Le retour de la saga d'horreur coopérative No More Room in Hell 2 marque un jalon technique en combinant la puissance d'Unreal Engine 5 avec un pipeline artistique basé sur Maya, ZBrush et Adobe Substance. Le résultat est une expérience d'horreur photoréaliste où le démembrement dynamique de hordes de zombies n'est pas un simple effet, mais un système complexe qui dépend de la physique des matériaux et de l'éclairage global pour générer de la tension.
Pipeline de création : De ZBrush à la chair numérique en temps réel 🧟
Le processus de création des ennemis dans No More Room in Hell 2 suit une voie classique mais optimisée pour le haut niveau de détail exigé par le Ray Tracing. Les modeleurs commencent par sculpter des formes organiques à haut polygone dans ZBrush, capturant pores, déchirures et textures de peau putréfiée. Ce high-poly est retopologisé dans Maya pour générer des maillages de jeu efficaces, tout en conservant la géométrie clé pour le système de démembrement. La clé réside dans l'intégration avec Adobe Substance 3D, où sont créés des matériaux intelligents qui réagissent aux dégâts. Lorsqu'une arme impacte, le matériau ne change pas seulement de couleur ; le système d'Unreal Engine 5 active des masques d'animation de vertex pour séparer physiquement la géométrie, tandis que le lancer de rayons calcule les nouvelles ombres et réflexions dans la plaie ouverte, ancrant l'horreur dans la réalité visuelle.
La lumière comme ennemie : Le Ray Tracing dans l'atmosphère coopérative 🔦
Le photoréalisme dans les décors ruraux sombres ne vise pas la beauté, mais l'oppression. L'utilisation du lancer de rayons pour les ombres et les réflexions est cruciale : elle permet à la lampe torche d'un coéquipier de projeter des ombres dynamiques et précises sur les corps mutilés, cachant des menaces dans la pénombre. Cet éclairage volumétrique, renforcé par Unreal Engine 5, transforme chaque espace clos en un piège visuel, où le manque de lumière est aussi mortel que les ennemis.

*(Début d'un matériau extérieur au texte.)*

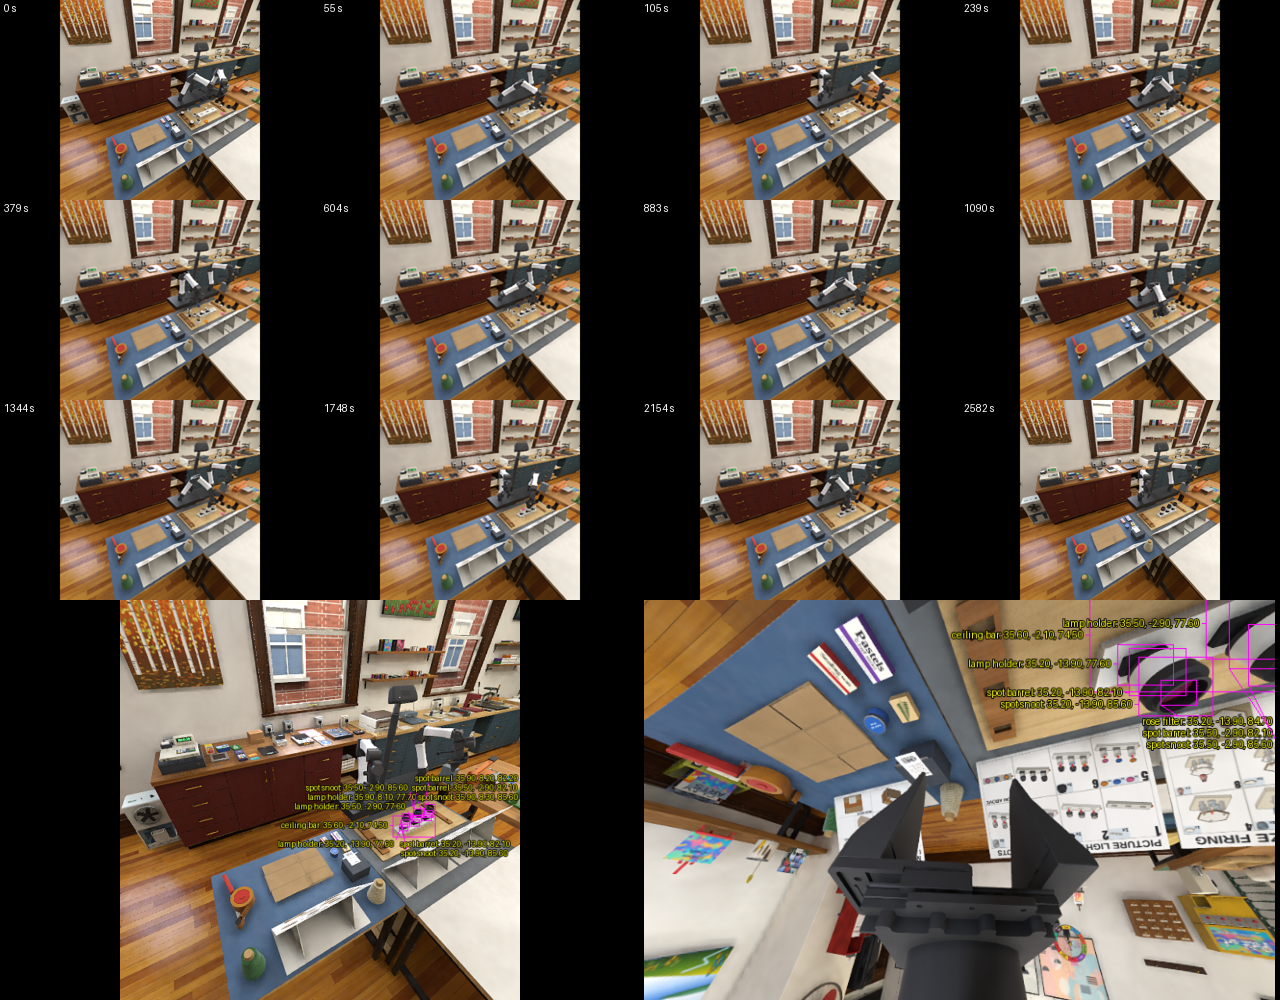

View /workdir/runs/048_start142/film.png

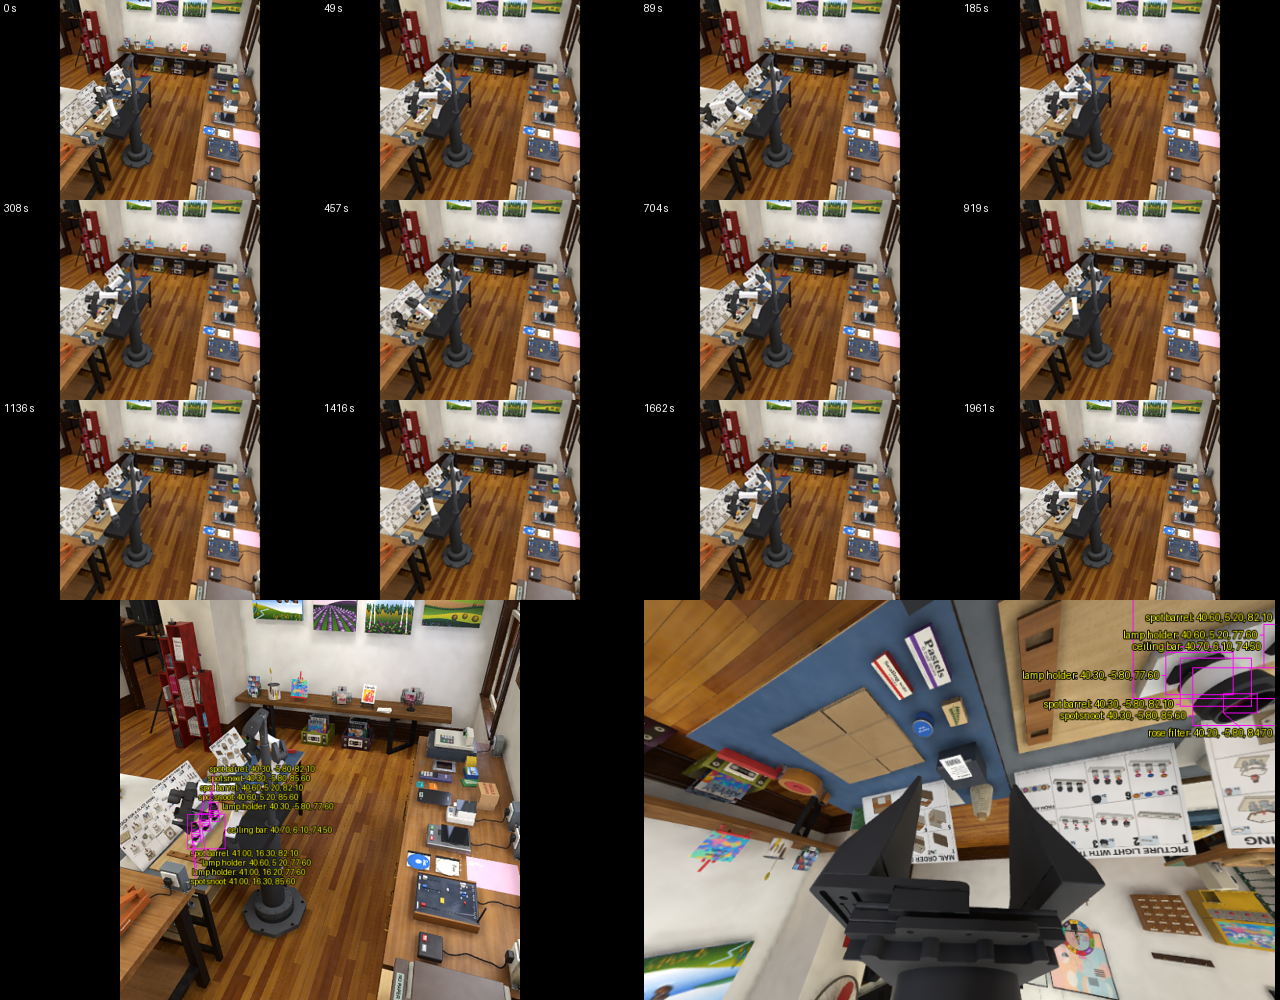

Le pipeline artistique démontre ici que l'optimisation n'est pas incompatible avec le détail ; les assets de Maya et Substance sont conçus pour maintenir 60 FPS stables même lorsque le Ray Tracing désosse la scène.
En considérant l'implémentation de mécaniques tactiles dans Unreal Engine 5 pour No More Room in Hell 2, comment le pipeline technique parvient-il à traduire la sensation de vulnérabilité et de contact physique avec les ennemis sans recourir à des systèmes de combat traditionnels ?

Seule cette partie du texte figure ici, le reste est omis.